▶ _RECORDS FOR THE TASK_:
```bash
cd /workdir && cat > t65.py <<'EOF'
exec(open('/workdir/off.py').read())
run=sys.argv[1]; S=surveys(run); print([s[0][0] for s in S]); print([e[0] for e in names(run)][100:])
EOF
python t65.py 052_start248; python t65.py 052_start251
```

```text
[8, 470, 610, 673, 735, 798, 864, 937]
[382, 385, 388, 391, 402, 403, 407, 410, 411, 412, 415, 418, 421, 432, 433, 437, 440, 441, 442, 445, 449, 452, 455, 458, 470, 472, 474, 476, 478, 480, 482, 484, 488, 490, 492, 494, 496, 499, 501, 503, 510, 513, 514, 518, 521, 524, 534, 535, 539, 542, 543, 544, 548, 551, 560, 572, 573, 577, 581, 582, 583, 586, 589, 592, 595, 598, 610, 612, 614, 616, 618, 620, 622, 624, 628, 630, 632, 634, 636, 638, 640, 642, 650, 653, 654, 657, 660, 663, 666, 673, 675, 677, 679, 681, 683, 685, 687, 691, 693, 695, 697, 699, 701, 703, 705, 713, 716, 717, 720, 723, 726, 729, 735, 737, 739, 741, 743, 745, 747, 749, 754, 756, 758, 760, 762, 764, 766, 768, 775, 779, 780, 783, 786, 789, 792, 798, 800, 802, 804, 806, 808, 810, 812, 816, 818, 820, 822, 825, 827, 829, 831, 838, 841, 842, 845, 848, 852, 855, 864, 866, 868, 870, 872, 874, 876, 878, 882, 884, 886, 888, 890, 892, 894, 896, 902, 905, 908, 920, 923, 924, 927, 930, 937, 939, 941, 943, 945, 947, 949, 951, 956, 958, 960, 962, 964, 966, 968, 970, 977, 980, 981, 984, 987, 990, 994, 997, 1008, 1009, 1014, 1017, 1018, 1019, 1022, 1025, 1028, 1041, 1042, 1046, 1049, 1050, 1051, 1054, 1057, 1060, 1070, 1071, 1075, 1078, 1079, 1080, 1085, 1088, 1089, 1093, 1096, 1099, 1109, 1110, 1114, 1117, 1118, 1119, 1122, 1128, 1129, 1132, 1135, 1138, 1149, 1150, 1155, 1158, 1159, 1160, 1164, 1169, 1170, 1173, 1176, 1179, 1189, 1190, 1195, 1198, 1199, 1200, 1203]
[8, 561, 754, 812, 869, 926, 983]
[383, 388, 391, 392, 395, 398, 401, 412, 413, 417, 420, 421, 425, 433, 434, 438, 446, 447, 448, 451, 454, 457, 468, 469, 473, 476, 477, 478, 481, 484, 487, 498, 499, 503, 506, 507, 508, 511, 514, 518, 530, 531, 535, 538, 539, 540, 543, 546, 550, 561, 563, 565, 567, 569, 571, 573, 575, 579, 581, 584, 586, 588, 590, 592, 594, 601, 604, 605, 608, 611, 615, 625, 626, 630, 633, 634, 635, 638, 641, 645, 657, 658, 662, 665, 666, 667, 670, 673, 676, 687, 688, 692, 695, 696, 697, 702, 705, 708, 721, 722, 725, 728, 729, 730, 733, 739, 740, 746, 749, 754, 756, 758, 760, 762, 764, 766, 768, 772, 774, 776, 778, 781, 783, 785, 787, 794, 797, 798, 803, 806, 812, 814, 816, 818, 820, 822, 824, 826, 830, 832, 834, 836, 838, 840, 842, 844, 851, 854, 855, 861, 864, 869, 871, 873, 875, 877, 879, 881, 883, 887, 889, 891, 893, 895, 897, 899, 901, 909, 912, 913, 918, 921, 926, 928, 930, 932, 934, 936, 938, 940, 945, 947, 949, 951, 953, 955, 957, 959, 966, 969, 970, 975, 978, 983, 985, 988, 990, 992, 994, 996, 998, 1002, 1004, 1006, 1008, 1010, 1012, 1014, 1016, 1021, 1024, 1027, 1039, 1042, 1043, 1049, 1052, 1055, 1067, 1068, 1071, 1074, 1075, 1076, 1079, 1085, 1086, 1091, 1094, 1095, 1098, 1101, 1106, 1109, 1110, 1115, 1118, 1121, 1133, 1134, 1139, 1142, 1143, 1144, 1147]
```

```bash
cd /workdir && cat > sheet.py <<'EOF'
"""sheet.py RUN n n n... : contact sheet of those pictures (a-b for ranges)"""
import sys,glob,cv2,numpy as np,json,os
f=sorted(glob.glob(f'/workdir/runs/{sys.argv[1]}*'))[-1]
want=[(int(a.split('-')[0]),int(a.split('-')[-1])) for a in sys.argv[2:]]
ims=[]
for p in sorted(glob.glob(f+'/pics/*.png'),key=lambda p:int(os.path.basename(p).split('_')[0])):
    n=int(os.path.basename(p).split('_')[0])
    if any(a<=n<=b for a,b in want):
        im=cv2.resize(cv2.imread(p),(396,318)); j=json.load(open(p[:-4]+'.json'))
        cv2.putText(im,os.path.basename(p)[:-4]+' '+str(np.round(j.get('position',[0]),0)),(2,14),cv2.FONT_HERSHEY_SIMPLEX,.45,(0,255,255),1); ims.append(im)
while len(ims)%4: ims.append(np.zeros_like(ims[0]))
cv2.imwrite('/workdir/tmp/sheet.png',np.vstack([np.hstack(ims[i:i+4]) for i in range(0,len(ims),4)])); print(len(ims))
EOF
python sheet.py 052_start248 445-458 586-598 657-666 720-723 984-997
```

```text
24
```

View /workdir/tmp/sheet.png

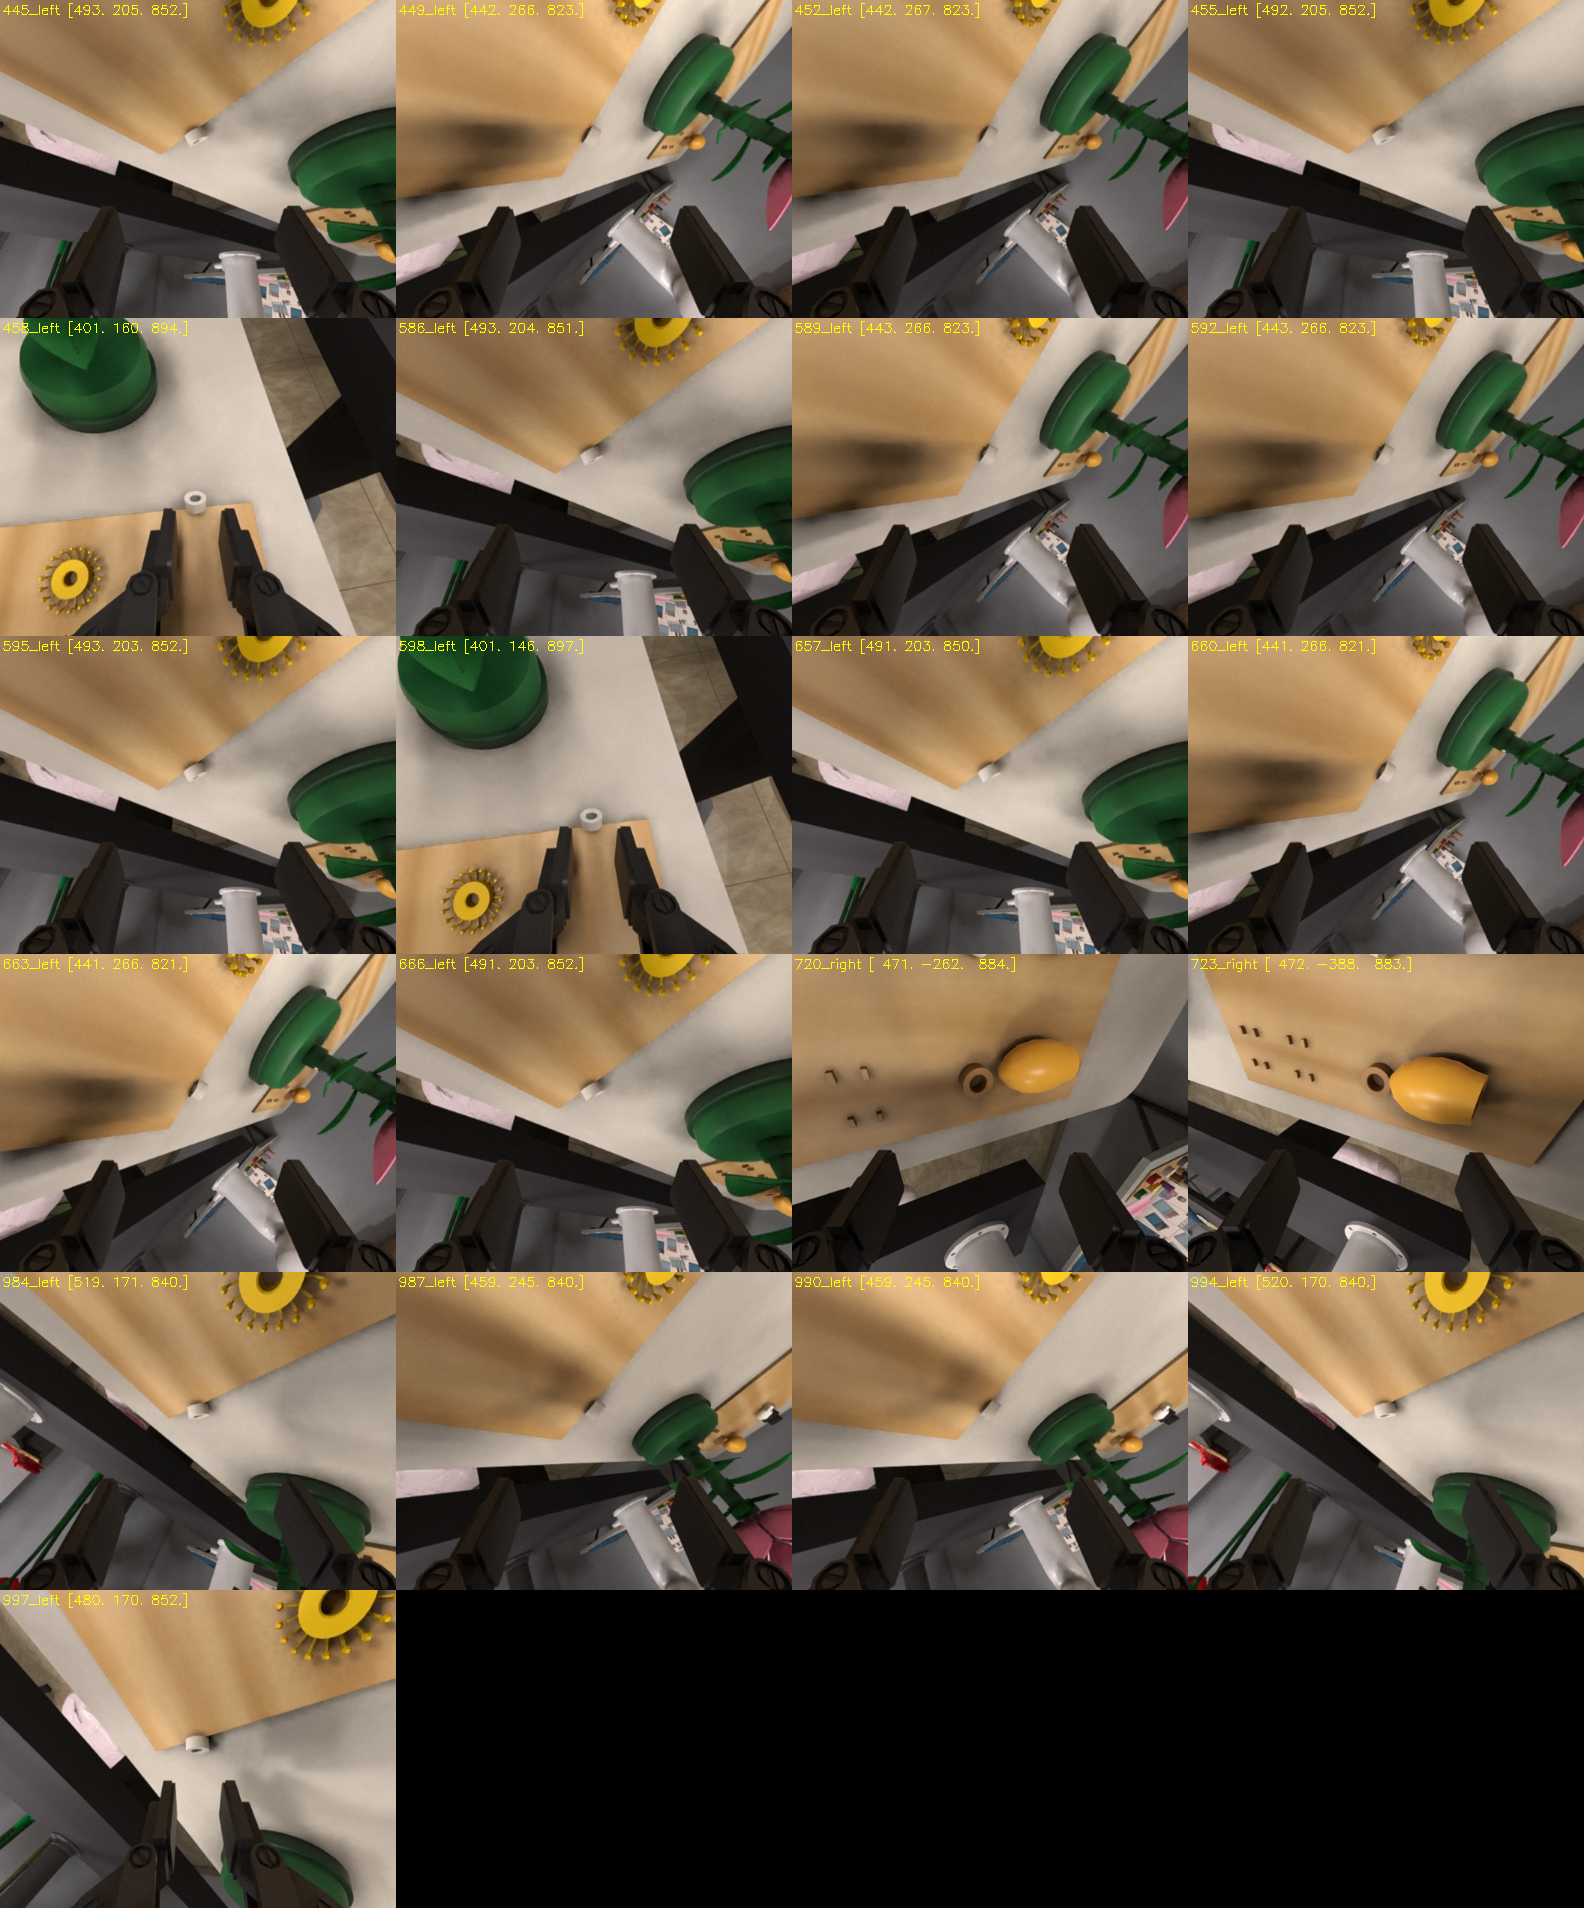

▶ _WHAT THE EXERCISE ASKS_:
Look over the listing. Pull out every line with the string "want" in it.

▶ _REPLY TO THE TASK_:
want=[(int(a.split('-')[0]),int(a.split('-')[-1])) for a in sys.argv[2:]]
    if any(a<=n<=b for a,b in want):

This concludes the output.